Mike hugs me tight and plants a kiss against my cheek, and the smile that splits my face makes me think of how far we’ve come since I first watched him play in this exact spot six months ago.
For Christmas, he surprised me with plane tickets home to Indiana, and it was the best Christmas I’ve ever had. We flew out the day before Luke’s school went on winter break—along with Rowan, Dee, and the rest of Mike’s band—and they played a killer show in Luke’s junior high gym that the kids are still talking about. The day after the show, I brought them all home and introduced them to Teacup, who promptly tried to devour Dee’s sparkly purple pumps.
The band flew home a couple days later, but Mike stayed with me over the holiday. He played gin rummy with my dad, braided pie crust with my mom, and built a snowman with Luke. We opened presents together Christmas morning, and that night, Mike and I sat up in the hayloft together, cocooned inside a mountain of blankets, watching the sun set over the snowy fields.
“I can’t believe you bought Luke a drum kit,” I said for the hundredth time, and Mike hugged me tighter. I was sitting between his legs with my head resting against his chest, admiring the orange ribbons weaving patterns above the snow.
“The kid wants to be a drummer,” Mike stated proudly, and I smiled out the open hatch.
“He wants to be like you,” I corrected while he played with the tips of my fingers beneath the heavy flannel blankets.
“What’s wrong with that?”
“Well, for one,” I said as he flirted with the butterflies in my stomach, “you’re annoyingly handsome.”
Mike’s chest shook against my back as he laughed. “Is that right?”
“Yes.
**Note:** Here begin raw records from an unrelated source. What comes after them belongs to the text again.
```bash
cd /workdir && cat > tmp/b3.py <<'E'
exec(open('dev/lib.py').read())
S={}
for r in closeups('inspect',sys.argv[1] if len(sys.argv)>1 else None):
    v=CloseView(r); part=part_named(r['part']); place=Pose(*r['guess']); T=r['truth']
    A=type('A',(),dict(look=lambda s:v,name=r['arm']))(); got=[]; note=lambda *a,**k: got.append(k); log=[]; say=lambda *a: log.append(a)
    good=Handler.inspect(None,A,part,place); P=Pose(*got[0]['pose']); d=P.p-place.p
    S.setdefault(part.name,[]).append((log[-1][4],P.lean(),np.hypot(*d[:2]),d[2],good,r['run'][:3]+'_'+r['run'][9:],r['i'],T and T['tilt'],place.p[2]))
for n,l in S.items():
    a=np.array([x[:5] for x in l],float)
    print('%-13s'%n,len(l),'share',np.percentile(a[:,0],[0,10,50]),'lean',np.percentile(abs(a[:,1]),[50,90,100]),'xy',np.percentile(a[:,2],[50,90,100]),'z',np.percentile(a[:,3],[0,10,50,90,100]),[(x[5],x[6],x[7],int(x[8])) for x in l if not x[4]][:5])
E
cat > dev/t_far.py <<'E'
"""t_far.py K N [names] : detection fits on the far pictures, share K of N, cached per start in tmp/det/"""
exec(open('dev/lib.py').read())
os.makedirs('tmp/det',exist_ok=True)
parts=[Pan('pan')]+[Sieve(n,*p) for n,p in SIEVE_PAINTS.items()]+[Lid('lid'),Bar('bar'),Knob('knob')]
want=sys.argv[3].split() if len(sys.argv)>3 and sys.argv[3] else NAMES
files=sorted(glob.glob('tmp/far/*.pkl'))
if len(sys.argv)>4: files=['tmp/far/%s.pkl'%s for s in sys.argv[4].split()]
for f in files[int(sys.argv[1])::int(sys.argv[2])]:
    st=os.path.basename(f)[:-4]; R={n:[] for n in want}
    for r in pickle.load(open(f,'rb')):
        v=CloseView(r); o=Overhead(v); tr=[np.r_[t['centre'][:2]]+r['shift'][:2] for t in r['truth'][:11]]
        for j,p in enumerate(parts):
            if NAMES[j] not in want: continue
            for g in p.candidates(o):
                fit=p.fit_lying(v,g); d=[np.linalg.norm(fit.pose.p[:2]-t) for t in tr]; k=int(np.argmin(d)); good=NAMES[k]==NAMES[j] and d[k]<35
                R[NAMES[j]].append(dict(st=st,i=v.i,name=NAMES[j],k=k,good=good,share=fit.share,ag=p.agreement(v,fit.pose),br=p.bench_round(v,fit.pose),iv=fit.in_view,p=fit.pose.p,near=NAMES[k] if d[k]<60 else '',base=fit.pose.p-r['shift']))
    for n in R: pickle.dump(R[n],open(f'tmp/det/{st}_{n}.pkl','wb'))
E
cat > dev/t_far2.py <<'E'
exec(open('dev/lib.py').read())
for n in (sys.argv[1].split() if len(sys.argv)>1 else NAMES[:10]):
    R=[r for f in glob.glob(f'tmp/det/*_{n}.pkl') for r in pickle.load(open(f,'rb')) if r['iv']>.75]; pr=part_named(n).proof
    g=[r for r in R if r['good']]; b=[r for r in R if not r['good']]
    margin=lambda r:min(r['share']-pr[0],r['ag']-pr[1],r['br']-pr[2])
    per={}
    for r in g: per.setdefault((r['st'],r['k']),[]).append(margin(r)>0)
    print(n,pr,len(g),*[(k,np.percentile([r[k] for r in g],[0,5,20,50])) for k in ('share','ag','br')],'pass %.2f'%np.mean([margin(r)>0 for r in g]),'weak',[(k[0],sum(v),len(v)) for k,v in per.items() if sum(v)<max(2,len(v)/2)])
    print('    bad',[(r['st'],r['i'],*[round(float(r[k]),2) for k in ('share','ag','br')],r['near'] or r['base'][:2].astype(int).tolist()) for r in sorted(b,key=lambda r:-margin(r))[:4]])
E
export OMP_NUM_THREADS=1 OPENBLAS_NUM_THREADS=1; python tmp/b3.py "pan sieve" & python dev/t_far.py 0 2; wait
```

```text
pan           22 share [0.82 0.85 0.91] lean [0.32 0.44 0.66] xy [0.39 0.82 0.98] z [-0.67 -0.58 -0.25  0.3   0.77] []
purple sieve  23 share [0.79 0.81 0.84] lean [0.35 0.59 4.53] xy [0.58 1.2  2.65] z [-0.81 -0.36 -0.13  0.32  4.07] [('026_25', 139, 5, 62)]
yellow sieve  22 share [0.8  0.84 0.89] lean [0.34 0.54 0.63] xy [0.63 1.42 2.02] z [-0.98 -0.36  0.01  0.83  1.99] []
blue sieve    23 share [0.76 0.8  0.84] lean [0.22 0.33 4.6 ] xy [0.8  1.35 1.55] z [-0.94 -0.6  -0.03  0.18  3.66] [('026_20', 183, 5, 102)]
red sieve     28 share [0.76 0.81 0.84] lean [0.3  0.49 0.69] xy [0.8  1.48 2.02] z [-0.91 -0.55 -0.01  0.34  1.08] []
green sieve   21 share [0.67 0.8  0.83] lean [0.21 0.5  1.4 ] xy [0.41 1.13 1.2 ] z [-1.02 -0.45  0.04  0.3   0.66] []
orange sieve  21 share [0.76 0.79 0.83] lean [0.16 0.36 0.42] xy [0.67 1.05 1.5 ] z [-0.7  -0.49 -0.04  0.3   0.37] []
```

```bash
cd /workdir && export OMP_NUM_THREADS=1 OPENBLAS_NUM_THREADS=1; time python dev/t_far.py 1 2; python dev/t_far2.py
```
And you’re maddeningly talented.”
“Oh no.”
“And irritatingly romantic. I mean, really, Mike. Making me watch the sunset in your arms? You’re the worst.”
He laughed and nuzzled his chin into the crook of my shoulder. “Can you ever forgive me?”
“I’m not sure I can,” I teased, and Mike’s fingers slipped under the hem of my shirt, caressing my stomach as they snuck higher.
“Are you sure?”
I turned my head into him just as his fingers found the delicate lace cups of my bra, and when he captured my mouth with his, I forgot what I needed to forgive him for. He made love to me under those blankets, up in that hayloft, and it was so much different than when I’d lost my virginity in that same barn. It was beautiful and romantic and full of fireworks, and when I fell asleep in his arms that night, I was sure that there was nowhere I’d rather be than on that farm, in that hayloft, with the man who was showing me one day at a time that happily-ever-afters really do exist, even for hand-me-down farm girls like me.
We flew home after the holiday, and Mike took me to meet his mom. My stomach was in knots for nothing, because she immediately gave me a bone-crushing hug and told me how much she already adored me. She had Mike’s warm brown eyes, and I took to her instantly, knowing she had raised the man I wanted to spend the rest of my life with. She told me all sorts of stories about Mike as a kid, and the more his cheeks flushed as she told them, the more I fell in love with him, which I couldn’t have imagined was even possible. His mom made me promise to come back to try her secret fudge cookie recipe soon—with or without her son—and I promised I’d return the very next weekend, and I did.
I’m still sitting on Mike’s lap at his drums, with Dee and Rowan clapping wildly at the bar, when a voice across the room loudly asks, “What are we cheering for?”